Château de Cognin-les-gorges

Le château, ou ancienne maison noble du XVIIème siècle appartenait à François Ferrand Teste, seigneur de la Motte-Guimetières. On aperçoit, derrière l’imposant portail surmonté d’une génoise, une tour hexagonale aux délicates ouvertures finement moulurées. L’escalier qu’elle renferme permettait de desservir les différents niveaux du bâtiment actuellement propriété privée.

Prise d'eau de la conduite forcée

Les eaux du Nan ont apporté vie et activité à Cognin. Utilisée comme force motrice par les habitants, elle leur amena aussi très tôt l’électricité.

La turbine située au débouché des Gorges fut en effet édifié en 1910. Elle alimentait Cognin, mais aussi les villes d’Izeron et de Saint Pierre de Chérennes. Abandonnée en 1960, elle fut rachetée en 1996 par un privé, Une partie du courant qu’elle produit sert à alimenter l’éclairage nocturne des gorges tous les été. La prise d’eau se situe plus haut dans la gorge, puis l’eau est transportée dans une conduite forcée que l’on voit lors de la randonnées dans les gorges.

La pierre à Dime

La pierre à Dime est une mesure à grains médiévale est composée de deux cavités taillées dans un bloc de pierre.

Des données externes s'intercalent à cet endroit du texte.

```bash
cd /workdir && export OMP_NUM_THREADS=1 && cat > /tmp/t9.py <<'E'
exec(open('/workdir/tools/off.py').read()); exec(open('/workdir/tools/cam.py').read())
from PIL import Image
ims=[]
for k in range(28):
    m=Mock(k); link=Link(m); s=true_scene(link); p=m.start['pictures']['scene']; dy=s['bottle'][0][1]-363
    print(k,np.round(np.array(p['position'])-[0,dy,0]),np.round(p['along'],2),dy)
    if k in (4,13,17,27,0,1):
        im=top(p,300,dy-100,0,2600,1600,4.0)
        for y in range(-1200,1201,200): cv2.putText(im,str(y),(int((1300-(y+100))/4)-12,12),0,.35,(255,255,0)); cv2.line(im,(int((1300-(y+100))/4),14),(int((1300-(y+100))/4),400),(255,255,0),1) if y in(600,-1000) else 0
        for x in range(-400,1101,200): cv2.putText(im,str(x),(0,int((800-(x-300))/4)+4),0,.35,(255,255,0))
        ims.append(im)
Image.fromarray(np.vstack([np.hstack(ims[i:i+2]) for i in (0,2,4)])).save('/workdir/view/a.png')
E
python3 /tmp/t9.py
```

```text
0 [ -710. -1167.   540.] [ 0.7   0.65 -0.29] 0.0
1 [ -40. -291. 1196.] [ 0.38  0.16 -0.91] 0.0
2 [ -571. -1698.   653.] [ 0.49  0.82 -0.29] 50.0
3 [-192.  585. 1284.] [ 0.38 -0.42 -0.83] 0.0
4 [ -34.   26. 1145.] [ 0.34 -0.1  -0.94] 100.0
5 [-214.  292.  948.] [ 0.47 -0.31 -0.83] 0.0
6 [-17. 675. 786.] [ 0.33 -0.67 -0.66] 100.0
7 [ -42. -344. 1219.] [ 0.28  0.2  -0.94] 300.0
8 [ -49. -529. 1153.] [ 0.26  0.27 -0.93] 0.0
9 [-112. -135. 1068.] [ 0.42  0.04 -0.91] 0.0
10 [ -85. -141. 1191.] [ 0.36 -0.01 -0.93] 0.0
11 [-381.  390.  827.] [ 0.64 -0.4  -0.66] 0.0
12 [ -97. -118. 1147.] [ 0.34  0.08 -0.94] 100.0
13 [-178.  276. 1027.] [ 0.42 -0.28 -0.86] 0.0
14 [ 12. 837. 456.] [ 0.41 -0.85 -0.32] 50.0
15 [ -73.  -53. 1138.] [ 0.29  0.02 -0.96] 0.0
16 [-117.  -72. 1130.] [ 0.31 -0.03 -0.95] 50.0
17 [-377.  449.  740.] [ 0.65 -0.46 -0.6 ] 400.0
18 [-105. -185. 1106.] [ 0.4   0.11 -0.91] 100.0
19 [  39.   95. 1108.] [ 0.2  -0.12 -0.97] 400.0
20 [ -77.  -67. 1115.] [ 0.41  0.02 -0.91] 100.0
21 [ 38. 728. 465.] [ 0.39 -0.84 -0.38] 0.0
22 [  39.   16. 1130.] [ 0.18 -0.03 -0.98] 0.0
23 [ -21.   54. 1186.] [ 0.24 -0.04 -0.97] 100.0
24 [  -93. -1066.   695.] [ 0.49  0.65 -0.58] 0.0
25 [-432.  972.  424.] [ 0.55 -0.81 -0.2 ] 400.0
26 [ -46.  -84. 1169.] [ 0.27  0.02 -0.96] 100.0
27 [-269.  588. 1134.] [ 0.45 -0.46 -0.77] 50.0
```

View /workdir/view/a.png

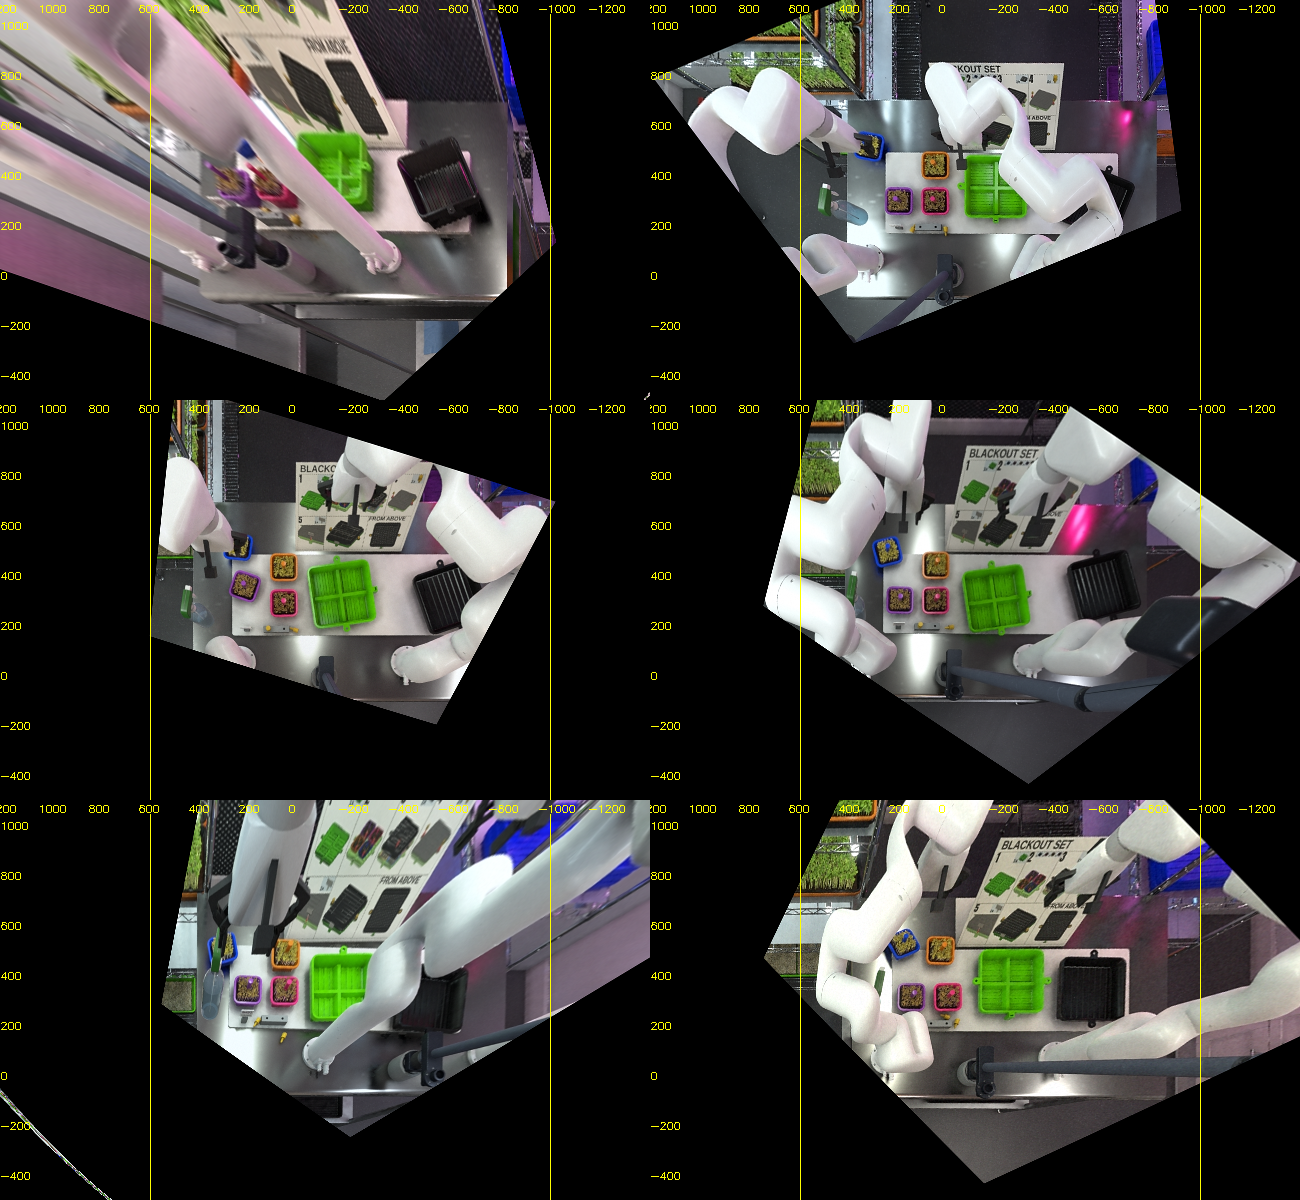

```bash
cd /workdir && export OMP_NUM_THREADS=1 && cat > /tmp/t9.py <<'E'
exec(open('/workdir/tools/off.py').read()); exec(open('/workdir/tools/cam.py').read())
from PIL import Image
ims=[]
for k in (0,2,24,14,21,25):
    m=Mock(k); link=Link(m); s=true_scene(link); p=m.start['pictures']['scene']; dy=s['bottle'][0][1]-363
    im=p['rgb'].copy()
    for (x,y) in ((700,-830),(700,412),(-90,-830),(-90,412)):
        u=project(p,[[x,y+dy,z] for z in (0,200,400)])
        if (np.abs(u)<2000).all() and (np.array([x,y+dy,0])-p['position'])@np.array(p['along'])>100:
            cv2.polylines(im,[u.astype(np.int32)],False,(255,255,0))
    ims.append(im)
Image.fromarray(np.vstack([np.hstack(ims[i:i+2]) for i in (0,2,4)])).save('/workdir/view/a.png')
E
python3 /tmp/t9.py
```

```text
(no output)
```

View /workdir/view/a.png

La tradition raconte que la plus grande cavité correspondait à la part du Seigneur, la plus petite étant réservée à la portion des serviteurs. D’autres prétendent qu’il s’agit d’une pierre à meunier, mesurant d’un coté les grains de blé et de l’autre la farine.

Le séchoir à noix du Hameau de la Tour est classé au titre des Monuments Historiques depuis 1994. Il est l’un des plus beaux exemples de cette architecture remarquable qui caractérise le patrimoine rural du Sud Grésivaudan. Conçu pour sécher les noix, ce bâtiment indépendant de la ferme comprend une remise et, au dessus, une vaste salle au plancher de bois. Il possède une charpente exceptionnelle dont le bois remonte à 1776.